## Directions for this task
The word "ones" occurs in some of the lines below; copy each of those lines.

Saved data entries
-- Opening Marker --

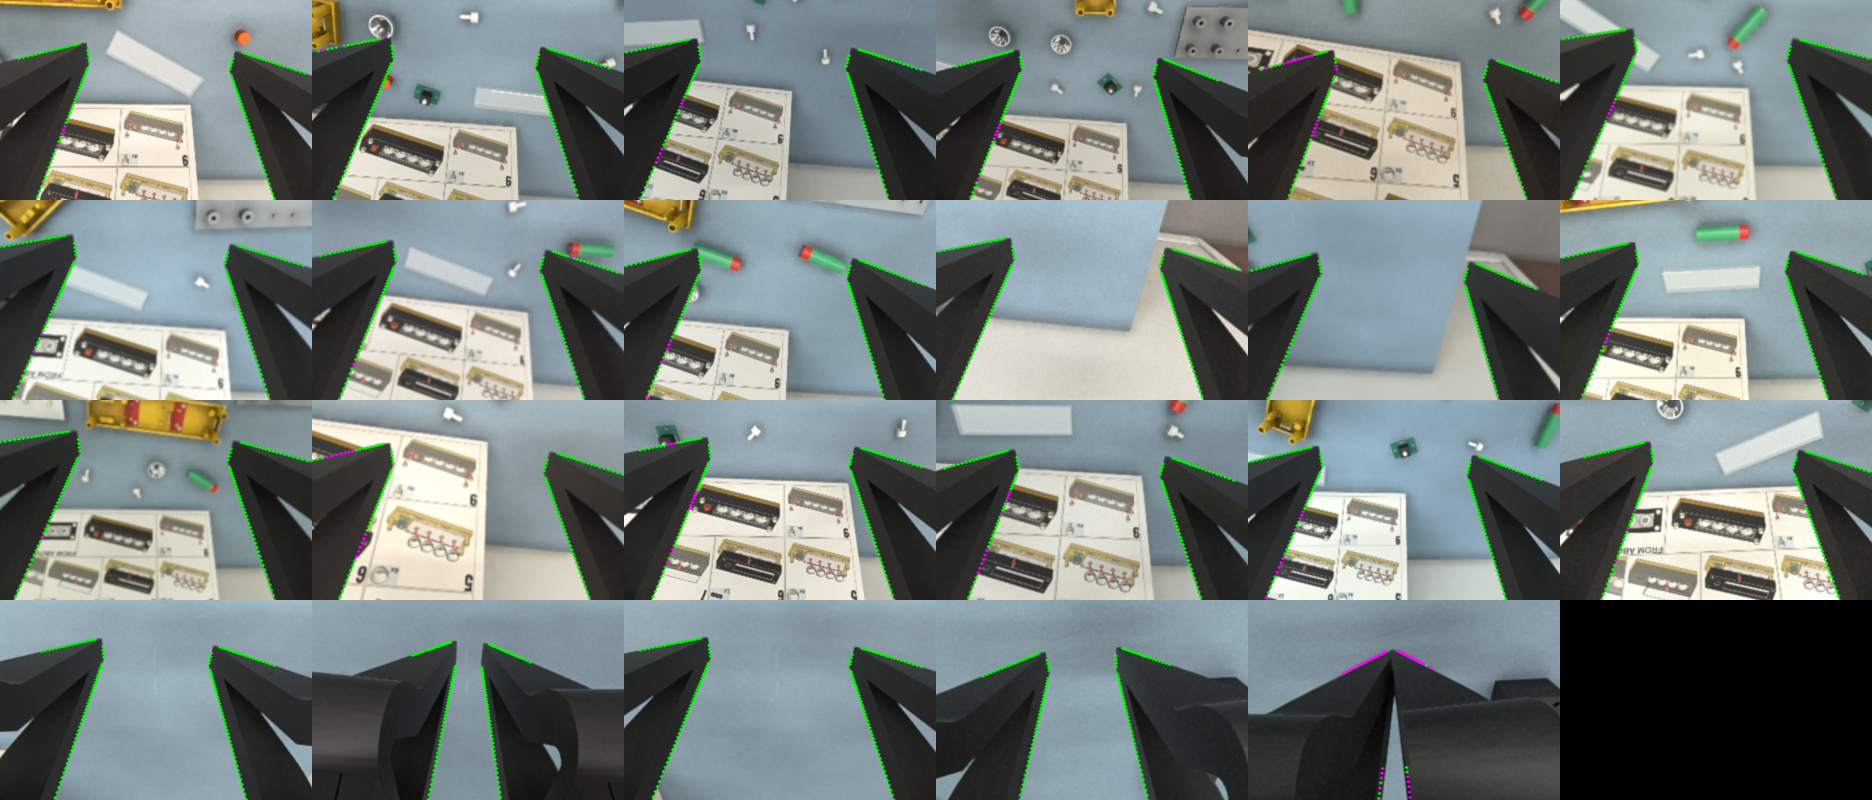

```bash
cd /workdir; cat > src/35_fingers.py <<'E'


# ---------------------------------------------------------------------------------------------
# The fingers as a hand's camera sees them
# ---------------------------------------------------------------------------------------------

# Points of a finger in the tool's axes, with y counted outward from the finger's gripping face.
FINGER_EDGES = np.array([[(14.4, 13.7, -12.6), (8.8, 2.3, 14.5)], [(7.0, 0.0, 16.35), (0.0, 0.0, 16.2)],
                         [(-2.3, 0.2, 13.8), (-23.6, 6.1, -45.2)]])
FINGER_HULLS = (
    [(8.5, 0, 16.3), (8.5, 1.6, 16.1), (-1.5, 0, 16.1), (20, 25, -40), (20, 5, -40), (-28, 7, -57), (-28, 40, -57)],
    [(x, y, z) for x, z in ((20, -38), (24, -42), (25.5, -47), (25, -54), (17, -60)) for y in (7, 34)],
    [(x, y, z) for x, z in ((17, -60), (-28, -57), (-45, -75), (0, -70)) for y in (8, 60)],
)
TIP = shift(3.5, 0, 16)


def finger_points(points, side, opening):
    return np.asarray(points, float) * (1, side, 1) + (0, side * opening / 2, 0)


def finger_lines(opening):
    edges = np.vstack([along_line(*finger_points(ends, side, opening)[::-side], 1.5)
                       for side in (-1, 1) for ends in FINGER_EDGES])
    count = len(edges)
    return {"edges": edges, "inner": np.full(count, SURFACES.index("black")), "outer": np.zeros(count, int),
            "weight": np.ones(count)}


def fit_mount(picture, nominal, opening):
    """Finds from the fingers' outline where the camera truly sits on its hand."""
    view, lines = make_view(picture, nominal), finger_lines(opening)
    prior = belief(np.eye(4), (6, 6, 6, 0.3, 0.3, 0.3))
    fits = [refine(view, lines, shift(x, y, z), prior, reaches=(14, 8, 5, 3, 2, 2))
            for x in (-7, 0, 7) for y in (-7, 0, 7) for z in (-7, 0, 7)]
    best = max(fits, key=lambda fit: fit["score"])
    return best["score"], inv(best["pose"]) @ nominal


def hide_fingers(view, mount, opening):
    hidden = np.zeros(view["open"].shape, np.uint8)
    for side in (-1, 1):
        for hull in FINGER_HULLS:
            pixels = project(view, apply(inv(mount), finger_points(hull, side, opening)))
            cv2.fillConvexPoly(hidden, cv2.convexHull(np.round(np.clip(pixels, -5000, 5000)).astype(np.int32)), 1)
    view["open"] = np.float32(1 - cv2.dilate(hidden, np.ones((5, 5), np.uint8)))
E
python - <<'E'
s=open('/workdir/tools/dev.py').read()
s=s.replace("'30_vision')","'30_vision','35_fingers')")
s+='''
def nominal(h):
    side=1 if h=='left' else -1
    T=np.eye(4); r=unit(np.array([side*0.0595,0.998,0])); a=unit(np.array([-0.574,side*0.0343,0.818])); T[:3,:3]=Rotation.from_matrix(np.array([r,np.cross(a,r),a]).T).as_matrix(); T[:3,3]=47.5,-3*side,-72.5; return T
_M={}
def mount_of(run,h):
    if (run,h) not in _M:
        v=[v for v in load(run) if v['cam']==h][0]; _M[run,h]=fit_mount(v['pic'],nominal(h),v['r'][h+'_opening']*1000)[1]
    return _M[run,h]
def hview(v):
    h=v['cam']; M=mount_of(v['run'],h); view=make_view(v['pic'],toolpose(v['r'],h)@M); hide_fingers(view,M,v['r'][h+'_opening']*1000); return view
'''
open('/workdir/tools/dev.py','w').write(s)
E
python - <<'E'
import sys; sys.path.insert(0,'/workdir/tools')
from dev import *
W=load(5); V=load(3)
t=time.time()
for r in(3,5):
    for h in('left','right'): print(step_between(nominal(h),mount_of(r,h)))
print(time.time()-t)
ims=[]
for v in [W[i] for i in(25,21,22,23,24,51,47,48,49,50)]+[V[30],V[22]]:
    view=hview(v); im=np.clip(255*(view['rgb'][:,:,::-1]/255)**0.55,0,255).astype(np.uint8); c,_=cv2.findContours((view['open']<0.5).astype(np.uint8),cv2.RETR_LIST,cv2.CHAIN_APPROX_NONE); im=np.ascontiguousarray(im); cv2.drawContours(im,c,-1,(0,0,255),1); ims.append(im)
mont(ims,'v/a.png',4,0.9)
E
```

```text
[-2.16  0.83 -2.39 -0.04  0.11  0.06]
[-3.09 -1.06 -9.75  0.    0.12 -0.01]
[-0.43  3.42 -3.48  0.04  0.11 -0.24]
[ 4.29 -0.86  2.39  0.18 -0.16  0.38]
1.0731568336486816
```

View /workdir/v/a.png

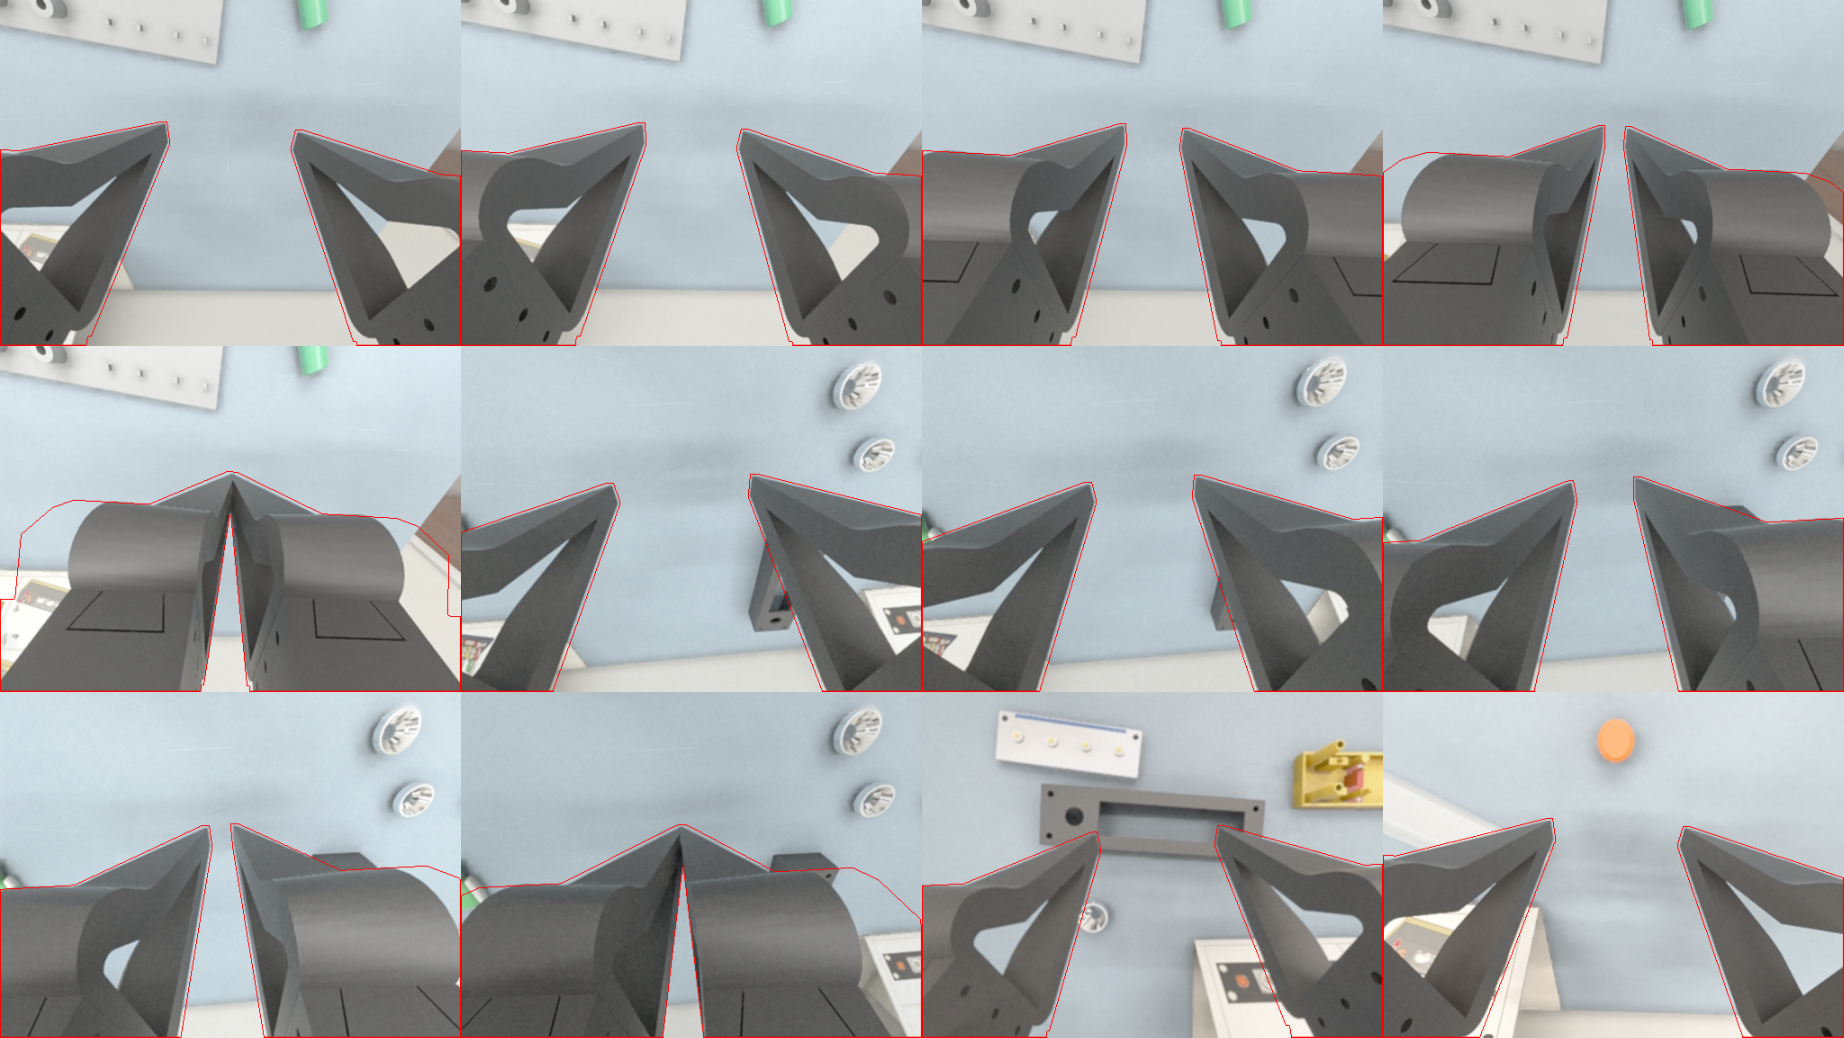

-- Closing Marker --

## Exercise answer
            "weight": np.ones(count)}
    view["open"] = np.float32(1 - cv2.dilate(hidden, np.ones((5, 5), np.uint8)))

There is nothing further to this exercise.